The news comes as Hamid Noury, a former Iranian prosecution official arrested by Swedish authorities in 2019, faces a life sentence in Sweden on charges of international war crimes and human rights abuses.

Noury is accused of playing a leading role in the killing of political prisoners executed on government orders at the Gohardasht prison in Karaj, near Tehran, in 1988.

Amnesty International has put the number executed in Iran in 1988 at 5,000, saying in a 2018 report that "the real number could be higher".

At least four Iranian scientists were killed between 2010 and 2012 in what Tehran said was a scheme of assassinations aimed at sabotaging its nuclear energy programme. Iran hanged one man in 2012 over the killings, saying he had links to Israel.

After Djalali's conviction in 2017, Tehran prosecutor Abbas Jafari Dolatabadi told the judiciary's news agency: "The person had several meetings with Mossad and provided them with sensitive information about Iran's military and nuclear sites in return for money and residency in Sweden."

The headline of the report described the then-unnamed person as a "Mossad agent".

'Baseless accusations' by Sweden

The Swedish foreign ministry did not immediately comment on the Isna report announcing Djalali's imminent execution, according to Reuters.

Under Swedish law, courts can try Swedish citizens and other nationals for crimes against international law committed abroad.

Iran's foreign ministry summoned the Swedish ambassador on Monday to convey the Islamic Republic's objection "to the baseless and fabricated accusations that the Swedish prosecutor made against Iran during Noury's court case", Isna reported in an earlier article.

'They must immediately halt any plans to execute Ahmadreza Djalali and end their shocking assault on his right to life'

- Amnesty International

Last year, the UN investigator on human rights in Iran called for an independent inquiry into allegations surrounding the 1988 state-ordered executions, and the role played by President Ebrahim Raisi, who at the time was a deputy prosecutor in Tehran.

Raisi, when asked about the allegations, told reporters after his election in June that he had defended national security and human rights.
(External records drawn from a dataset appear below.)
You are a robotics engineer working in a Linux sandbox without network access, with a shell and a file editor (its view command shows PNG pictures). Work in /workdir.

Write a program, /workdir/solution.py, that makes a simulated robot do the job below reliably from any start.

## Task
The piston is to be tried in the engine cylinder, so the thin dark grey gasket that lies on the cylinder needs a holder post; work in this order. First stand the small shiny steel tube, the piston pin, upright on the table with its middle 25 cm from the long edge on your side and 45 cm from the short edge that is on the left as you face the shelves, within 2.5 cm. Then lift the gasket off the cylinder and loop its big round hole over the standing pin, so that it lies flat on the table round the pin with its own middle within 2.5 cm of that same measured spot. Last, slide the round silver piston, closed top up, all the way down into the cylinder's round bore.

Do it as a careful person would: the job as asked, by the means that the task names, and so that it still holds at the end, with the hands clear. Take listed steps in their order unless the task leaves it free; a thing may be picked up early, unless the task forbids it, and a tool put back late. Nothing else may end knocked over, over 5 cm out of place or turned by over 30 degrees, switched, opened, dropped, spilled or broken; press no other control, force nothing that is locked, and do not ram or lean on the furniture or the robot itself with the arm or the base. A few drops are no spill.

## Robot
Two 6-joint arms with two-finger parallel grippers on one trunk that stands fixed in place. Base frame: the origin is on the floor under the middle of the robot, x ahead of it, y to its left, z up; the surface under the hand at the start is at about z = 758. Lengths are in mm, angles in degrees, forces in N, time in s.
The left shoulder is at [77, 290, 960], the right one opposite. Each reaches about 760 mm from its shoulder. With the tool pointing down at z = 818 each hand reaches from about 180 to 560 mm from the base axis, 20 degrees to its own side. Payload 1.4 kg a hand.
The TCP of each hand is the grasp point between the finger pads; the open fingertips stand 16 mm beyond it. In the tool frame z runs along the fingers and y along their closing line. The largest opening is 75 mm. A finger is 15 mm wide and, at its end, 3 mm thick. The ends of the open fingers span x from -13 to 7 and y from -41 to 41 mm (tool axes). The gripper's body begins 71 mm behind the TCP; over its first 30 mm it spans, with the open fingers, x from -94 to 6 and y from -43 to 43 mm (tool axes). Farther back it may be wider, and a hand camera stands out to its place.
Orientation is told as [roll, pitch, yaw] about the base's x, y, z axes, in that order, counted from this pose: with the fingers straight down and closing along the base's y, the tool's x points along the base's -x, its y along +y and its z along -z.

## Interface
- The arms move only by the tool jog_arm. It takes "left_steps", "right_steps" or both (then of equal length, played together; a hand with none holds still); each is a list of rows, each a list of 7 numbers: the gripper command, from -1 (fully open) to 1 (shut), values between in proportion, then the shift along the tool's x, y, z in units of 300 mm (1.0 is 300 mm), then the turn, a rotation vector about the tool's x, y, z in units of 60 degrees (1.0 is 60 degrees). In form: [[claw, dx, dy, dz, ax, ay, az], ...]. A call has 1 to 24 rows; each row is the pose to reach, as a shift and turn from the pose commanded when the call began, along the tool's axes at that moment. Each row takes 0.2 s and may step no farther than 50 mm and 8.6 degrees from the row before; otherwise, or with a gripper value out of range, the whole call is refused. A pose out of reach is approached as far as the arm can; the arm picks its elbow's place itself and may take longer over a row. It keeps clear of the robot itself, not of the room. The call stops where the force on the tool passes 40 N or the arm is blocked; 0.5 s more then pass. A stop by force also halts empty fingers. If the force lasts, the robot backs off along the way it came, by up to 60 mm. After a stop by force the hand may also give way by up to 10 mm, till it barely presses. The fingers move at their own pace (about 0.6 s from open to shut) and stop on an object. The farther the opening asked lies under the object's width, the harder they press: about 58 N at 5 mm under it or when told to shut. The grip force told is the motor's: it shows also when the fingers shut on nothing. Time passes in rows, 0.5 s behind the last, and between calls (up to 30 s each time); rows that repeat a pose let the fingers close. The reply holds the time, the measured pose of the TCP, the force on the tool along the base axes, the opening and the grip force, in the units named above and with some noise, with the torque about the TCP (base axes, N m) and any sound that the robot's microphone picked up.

Iran’s elite Revolutionary Guard has arrested dozens of dual nationals in recent years, mostly on espionage charges. Rights activists have accused Iran of using them as bargaining chips. Iran, which does not recognise dual nationality, denies taking prisoners to gain diplomatic leverage.

However, Iran has exchanged several jailed foreigners and dual nationals with Iranians detained abroad.

Amnesty International has said previously that Djalali's sentence should be overturned. 

“It is appalling that despite repeated calls from UN human rights experts to quash Ahmadreza Djalali’s death sentence and release him, the Iranian authorities have instead decided to push for this irreversible injustice," Amnesty's deputy director for the Middle East and North Africa, Diana Eltahawy, said in November 2020.

"They must immediately halt any plans to execute Ahmadreza Djalali and end their shocking assault on his right to life."